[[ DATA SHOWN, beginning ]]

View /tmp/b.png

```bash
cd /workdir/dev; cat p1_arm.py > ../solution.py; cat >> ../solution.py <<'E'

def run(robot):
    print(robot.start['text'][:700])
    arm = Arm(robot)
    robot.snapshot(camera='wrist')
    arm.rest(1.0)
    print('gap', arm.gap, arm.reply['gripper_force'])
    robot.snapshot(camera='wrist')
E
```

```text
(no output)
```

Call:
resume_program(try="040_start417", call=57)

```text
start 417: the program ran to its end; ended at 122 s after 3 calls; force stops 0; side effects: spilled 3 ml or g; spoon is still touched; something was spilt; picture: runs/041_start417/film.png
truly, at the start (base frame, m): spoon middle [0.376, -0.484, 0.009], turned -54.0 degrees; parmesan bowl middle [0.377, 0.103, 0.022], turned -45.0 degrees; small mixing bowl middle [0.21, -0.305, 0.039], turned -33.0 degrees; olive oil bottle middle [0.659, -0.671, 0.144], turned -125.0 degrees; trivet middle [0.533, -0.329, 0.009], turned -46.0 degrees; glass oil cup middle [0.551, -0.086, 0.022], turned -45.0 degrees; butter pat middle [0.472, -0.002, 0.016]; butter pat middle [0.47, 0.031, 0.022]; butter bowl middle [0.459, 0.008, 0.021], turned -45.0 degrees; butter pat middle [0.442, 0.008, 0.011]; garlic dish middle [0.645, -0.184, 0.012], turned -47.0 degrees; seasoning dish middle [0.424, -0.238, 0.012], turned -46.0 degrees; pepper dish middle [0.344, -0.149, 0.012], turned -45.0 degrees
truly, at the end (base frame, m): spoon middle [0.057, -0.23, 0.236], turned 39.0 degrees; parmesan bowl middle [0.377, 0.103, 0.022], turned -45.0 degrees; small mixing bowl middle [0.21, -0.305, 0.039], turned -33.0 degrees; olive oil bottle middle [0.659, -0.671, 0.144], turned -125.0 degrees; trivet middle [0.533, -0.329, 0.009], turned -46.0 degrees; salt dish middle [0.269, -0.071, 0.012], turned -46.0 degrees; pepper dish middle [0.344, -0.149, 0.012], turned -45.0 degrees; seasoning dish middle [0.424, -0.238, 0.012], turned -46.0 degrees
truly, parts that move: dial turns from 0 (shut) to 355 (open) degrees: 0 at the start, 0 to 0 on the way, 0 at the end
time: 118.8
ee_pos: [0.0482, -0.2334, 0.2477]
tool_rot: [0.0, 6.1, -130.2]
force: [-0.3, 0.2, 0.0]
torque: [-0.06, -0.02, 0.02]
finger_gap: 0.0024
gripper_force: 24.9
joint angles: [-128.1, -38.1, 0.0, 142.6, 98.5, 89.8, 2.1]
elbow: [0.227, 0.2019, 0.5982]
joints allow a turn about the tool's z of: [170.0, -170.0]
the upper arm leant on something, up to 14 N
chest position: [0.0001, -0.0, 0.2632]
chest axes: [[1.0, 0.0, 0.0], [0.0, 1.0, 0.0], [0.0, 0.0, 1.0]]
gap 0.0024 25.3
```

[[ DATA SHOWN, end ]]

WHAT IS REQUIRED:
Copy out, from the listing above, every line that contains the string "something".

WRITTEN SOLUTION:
start 417: the program ran to its end; ended at 122 s after 3 calls; force stops 0; side effects: spilled 3 ml or g; spoon is still touched; something was spilt; picture: runs/041_start417/film.png
the upper arm leant on something, up to 14 N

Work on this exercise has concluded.